Inside This Unit: The Full Breakdown
This unit defines momentum and impulse (the integral of force over time), applies conservation of momentum to collisions and explosions, and uses the center of mass to analyze systems.
Why it matters
Momentum methods handle collisions and variable forces. Impulse as ∫F dt and the center-of-mass framework are emphasized in Physics C.
Key concepts
- Impulse J = ∫F dt = Δp (area under an F-t graph).
- Total momentum is conserved with no external force.
- Elastic collisions conserve KE; inelastic ones do not.
- The center of mass moves at constant velocity absent external forces.
Impulse and Momentum
Impulse is the integral of force over time and equals the change in momentum. For a time-varying collision force, the area under the F-t graph gives the impulse. The impulse-momentum theorem connects a force acting over time to a velocity change.

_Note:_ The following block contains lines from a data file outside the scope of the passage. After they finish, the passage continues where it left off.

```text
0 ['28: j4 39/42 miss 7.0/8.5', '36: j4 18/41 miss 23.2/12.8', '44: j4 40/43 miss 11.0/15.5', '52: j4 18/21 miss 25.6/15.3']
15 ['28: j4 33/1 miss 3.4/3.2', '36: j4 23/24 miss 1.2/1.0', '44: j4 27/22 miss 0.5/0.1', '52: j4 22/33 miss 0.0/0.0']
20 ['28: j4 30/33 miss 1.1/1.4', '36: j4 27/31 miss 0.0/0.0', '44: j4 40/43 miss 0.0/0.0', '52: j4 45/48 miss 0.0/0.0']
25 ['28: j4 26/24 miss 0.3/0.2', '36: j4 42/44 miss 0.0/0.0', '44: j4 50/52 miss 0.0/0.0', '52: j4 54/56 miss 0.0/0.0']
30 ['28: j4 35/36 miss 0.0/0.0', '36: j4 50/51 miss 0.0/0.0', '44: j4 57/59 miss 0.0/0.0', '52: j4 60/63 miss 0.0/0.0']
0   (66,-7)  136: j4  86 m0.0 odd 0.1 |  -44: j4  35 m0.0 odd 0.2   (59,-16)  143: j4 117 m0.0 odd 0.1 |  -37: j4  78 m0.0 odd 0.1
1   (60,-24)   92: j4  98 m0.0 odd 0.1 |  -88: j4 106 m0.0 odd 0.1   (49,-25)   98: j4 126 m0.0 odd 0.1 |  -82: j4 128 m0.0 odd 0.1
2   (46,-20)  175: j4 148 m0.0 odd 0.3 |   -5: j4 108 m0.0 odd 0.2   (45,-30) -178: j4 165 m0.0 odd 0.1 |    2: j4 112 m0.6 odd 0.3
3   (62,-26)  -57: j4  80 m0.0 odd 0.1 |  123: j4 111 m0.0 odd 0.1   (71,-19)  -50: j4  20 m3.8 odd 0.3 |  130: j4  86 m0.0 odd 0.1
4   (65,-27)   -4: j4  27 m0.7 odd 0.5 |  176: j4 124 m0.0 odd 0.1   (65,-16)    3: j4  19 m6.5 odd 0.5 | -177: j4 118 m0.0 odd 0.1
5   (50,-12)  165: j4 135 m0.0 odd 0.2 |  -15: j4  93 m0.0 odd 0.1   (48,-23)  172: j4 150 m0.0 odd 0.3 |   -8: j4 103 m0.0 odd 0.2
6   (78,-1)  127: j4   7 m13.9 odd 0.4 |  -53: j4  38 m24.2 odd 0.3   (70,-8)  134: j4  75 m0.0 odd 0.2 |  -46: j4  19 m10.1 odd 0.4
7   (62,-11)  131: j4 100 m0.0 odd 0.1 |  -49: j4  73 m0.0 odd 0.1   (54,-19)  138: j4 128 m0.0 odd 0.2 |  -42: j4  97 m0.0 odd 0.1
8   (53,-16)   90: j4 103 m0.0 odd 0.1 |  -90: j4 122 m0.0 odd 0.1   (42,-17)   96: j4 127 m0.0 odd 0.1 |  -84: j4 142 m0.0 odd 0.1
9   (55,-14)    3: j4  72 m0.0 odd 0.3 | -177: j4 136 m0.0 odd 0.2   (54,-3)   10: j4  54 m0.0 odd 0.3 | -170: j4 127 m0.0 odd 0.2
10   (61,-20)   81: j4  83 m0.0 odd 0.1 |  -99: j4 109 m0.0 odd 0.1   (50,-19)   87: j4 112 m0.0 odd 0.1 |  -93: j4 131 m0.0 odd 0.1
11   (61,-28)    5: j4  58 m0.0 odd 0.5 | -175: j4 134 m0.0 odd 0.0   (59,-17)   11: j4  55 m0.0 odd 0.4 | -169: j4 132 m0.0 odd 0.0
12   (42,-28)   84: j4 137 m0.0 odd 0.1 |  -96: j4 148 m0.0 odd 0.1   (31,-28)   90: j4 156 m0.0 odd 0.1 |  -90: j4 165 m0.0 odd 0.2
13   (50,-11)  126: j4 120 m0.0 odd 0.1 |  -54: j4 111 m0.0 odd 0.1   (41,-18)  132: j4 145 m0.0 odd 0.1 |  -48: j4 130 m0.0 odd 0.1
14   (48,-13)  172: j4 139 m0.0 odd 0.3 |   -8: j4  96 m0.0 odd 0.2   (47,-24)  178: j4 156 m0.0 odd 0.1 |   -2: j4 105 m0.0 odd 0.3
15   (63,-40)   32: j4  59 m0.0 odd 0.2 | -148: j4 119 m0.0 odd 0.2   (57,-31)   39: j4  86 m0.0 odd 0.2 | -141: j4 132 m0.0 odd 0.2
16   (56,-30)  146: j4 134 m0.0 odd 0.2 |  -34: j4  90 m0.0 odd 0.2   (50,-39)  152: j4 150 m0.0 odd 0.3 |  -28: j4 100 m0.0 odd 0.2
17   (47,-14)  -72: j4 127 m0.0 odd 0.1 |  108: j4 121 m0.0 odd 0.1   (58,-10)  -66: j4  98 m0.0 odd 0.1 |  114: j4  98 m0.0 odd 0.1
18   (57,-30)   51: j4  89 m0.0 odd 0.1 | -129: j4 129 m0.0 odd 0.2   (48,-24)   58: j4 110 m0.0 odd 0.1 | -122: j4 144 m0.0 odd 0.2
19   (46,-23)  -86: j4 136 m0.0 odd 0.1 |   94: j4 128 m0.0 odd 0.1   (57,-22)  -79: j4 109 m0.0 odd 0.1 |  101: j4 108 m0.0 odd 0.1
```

Conservation and Center of Mass
With no external force, system momentum is conserved — the basis for analyzing collisions, explosions, and recoil. Perfectly inelastic collisions have objects move together. The center of mass, the mass-weighted average position, moves at constant velocity when only internal forces act.
AP exam tip
In collisions, always conserve momentum first; only invoke kinetic-energy conservation if the collision is stated or shown to be elastic.
Connections to other units
- Unit 2: Impulse comes from forces acting over time.
- Unit 6: Angular momentum is the rotational analog of linear momentum.